Study Group director Greg Mello:
“NNSA’s pit strategy, inherited from the Trump Administration when it was crafted in response to congressional pressure, is apparently failing. I don’t know how else to describe it.
“The New Mexico delegation could not stand losing any part of the tens of billions of dollars represented by plutonium pit production. It was to be the ultimate gravy train for northern New Mexico, a permanent fountain of money and jobs. The present fiasco is the direct result of that greed.
“About $5 billion has been spent at LANL so far, preparing for pit production. Where’s the economic and social development? The New Mexico delegation still thinks LANL’s plutonium pits are golden eggs.
“Both main pit projects are delayed by several years. They are far over their original budgets. A decade or more before they can produce pits in any quantity, they are competing with each other for scarce personnel, specialty equipment, and funding. As the Institute for Defense Analyses said in 2019, “eventual success is far from certain.” How true that is.
“LANL pit production is going to take years more, and cost billions of dollars more, than previously thought. In 2017, NNSA thought LANL could make 30 pits per year for $3 billion, and do it by 2026 — at least temporarily. That was the plan. Now the reliable production of 30 pits per year at LANL is going to cost at least $18 billion — six times as much — and possibly as much as $25 billion, just to get going.
“We now know that reliable LANL production can’t be set up prior to about 2031 and it might take until 2036. That’s just too late and costs too much for too few pits to matter.
“The Nuclear Weapons Council, and Congress, need to read between the lines in NNSA’s budget request. Pit production at LANL was never a good idea, for any number of reasons. Now it’s done. Cooked. Finished.

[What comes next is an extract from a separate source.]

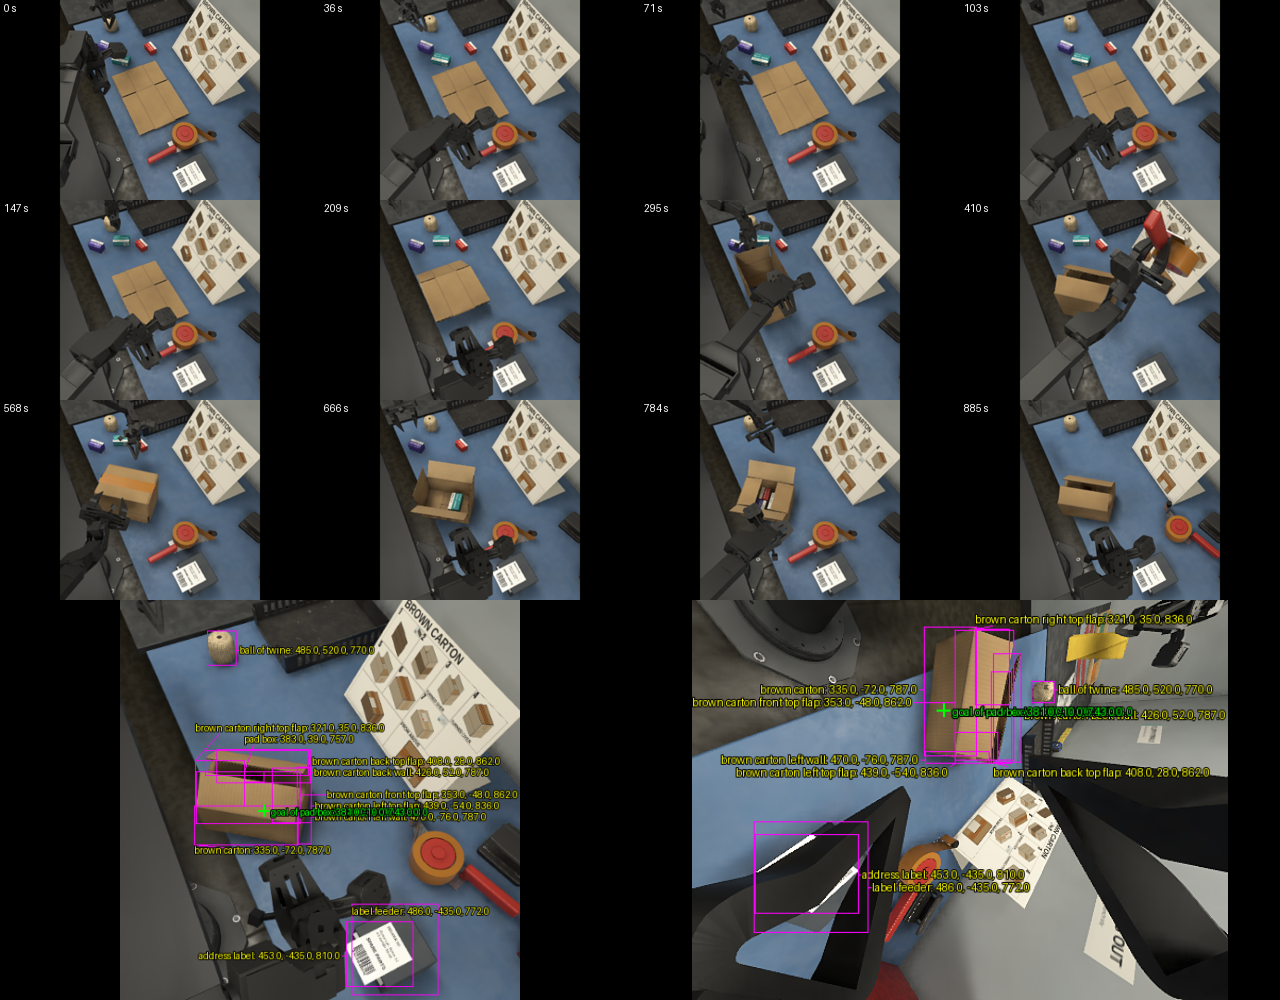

NNSA thought using PF-4 for a factory was a bad idea in 2017 and it’s taken six years of wasted effort to make this blindingly clear to anyone who looks.
“NNSA should terminate the LAP4 project. That is the off-ramp. Pit production demonstration and training is not part of this project, so they could continue. Neither are the basic safety improvements needed at PF-4.”
Further details are available upon request. A spreadsheet with NNSA’s budget projections and their extrapolation through pit production start-up will be published shortly here.
Notes:
1. For the two main capital projects supporting pit production, we used the high end of NNSA’s latest cost estimates at “Critical Decision 1,” a very early point in these design processes. Final project costs are nearly always at least as high as the highest CD-1 estimates. We omitted many smaller capital projects at LANL as well as any share of supporting site-wide infrastructure.
2. The GAO, using optimistic schedules and costs provided by NNSA in mid-2022, wrote that combined construction and start-up costs might be held to $24 B or less (p. 52), while pointing out that NNSA had not provided an integrated master schedule, or detailed costs, for this huge effort. See “GAO: NNSA’s Huge Program to Build New Warhead Cores (“Pits”) Lacks Detailed Schedule, Budget, and Scope of Work,” press release (2 of 2), Jan 12, 2023.
3. At LANL, NNSA projects that its operational costs for pit production — costs exclusive of line-item construction projects — will begin to exceed $1 billion annually by FY28, anywhere from three to eight years before full production could begin. LANL is already running its main plutonium facility around the clock, and expects to hire and train close to 2,000 additional workers to staff and support two production shifts, requiring roughly 4,000 people in all. At SRS, operational costs are expected to be much lower, both in the 2020s and after production begins, as the larger SRS facilities will require only a single production shift to operate at baseline capacity.